When Redis Lies: Debugging a Schema That Wasn’t There

When Redis Lies: Debugging a Schema That Wasn’t There

Leader posted 2 min read

Nextcloud ↔ Django (DRF) ↔ Redis-backed distributed system


Introduction

There’s a particular class of bugs that doesn’t live in your code, your database, or your API.

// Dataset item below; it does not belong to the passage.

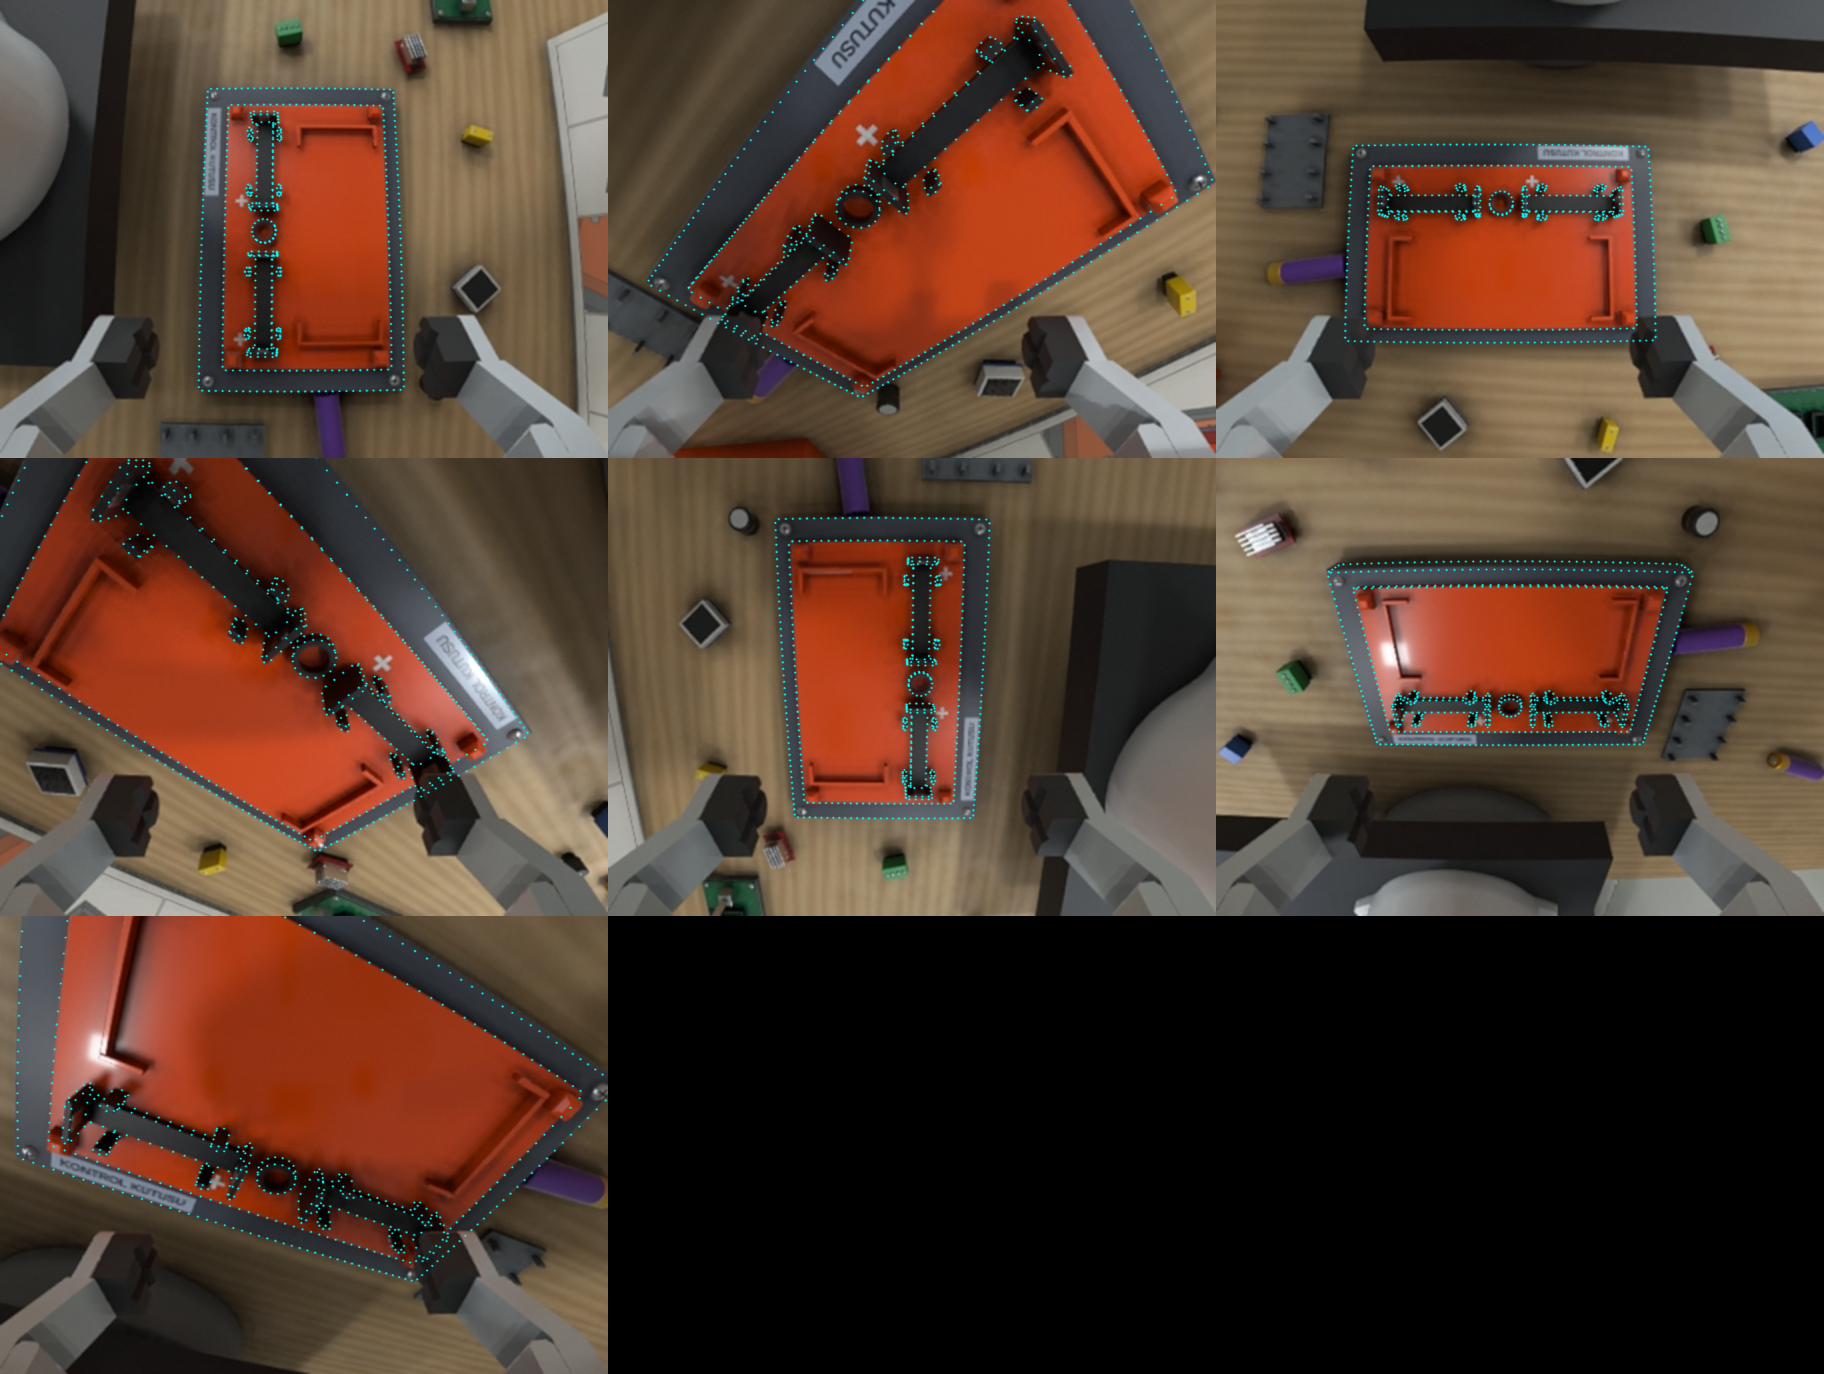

It lives in the space between them.

Today’s issue looked simple on the surface:

“Unable to parse farm schema response.”

But the root cause wasn’t in the UI, nor in the API.

It was in the cache.


The System Setup

The architecture is fairly typical for a modern distributed backend:

  • Nextcloud App (UI + PHP backend)
  • Django REST Framework (DRF) API (/api/v1/...)
  • Redis (used for caching + token storage)
  • NDVI service feeding farm-state data

Redis had recently replaced APCu as the caching backend to support shared worker state and token reuse.


The Symptom

The Nextcloud admin UI failed to load farm schema with:

“Unable to parse farm schema response”

This error implied one thing:

  • The frontend expected valid JSON
  • It received something else

The Misleading Signals

Initial checks showed everything was “correct”:

  • ✅ Schema endpoint URL was valid
    /apps/weather_apis/api/v1/admin/farms/schema

  • ✅ Route existed and matched
    occ router:match confirmed it

  • ✅ Redis was healthy

    • redis-cli ping → OK
    • PHP connection as www-data → OK
  • ✅ Backend logic was intact

Yet the UI still failed.


The Trap

At this point, most debugging paths would focus on:

  • fixing the controller
  • adjusting serializers
  • checking permissions

But none of those were the problem.


The Reality

The issue was cache-induced inconsistency:

  • Redis had stored a stale response
  • The backend schema had evolved
  • The cached payload no longer matched the expected structure

So the system behaved like this:

Layer State
Route Correct
Backend Correct
Cache Outdated
UI Broken

The UI wasn’t wrong.

The backend wasn’t wrong.

The cache was lying.


The Fix

The resolution was simple:

  • Clear Redis cache keys
  • Reload the UI

Immediately:

  • Schema endpoint returned valid JSON
  • UI parsing succeeded
  • Farms admin interface recovered

The Deeper Insight

Caches don’t just store data — they store assumptions.

When your system changes:

  • API shapes evolve
  • serializers update
  • authentication rules shift

But your cache:

  • continues serving old truths

Why This Matters

This issue highlights a key principle in distributed systems:

A system can be locally correct but globally inconsistent

Every component was working as designed.

But together, they produced failure.


Extending the System: Authentication Alignment

Alongside the fix, the farm state endpoint was improved:

  • Introduced Redis-backed authentication
  • Unified with existing observation pattern:

    • JWT support
    • API key authentication
    • Integration tokens
  • Added:

    • scope enforcement
    • allowlisting
    • OpenAPI documentation updates

Tests were expanded to cover:

  • API key access
  • integration token flows
  • proper rejection behavior (403 for unauthenticated)

Result:

  • 7/7 tests passing
  • Consistent and secure API surface

Practical Takeaways

1. Always Suspect Cache

If you see:

  • incorrect response shapes
  • parsing errors
  • inconsistent behavior across layers

Check the cache first.


2. Introduce Cache Versioning

Avoid collisions between old and new schemas:

farms:schema:v1
farms:schema:v2

3. Use TTLs for Dynamic Data

Schema and metadata endpoints should not live forever in cache.


4. Add Observability

Track:

  • cache HIT / MISS
  • response origin (cache vs source)

5. Design Defensive APIs

Ensure endpoints:

  • always return valid JSON
  • even in failure scenarios

Final Thought

This wasn’t a UI bug.
It wasn’t an API bug.
It wasn’t even a Redis bug.

It was a system truth mismatch.

And those are the bugs that matter most—because solving them means you’re no longer just writing code.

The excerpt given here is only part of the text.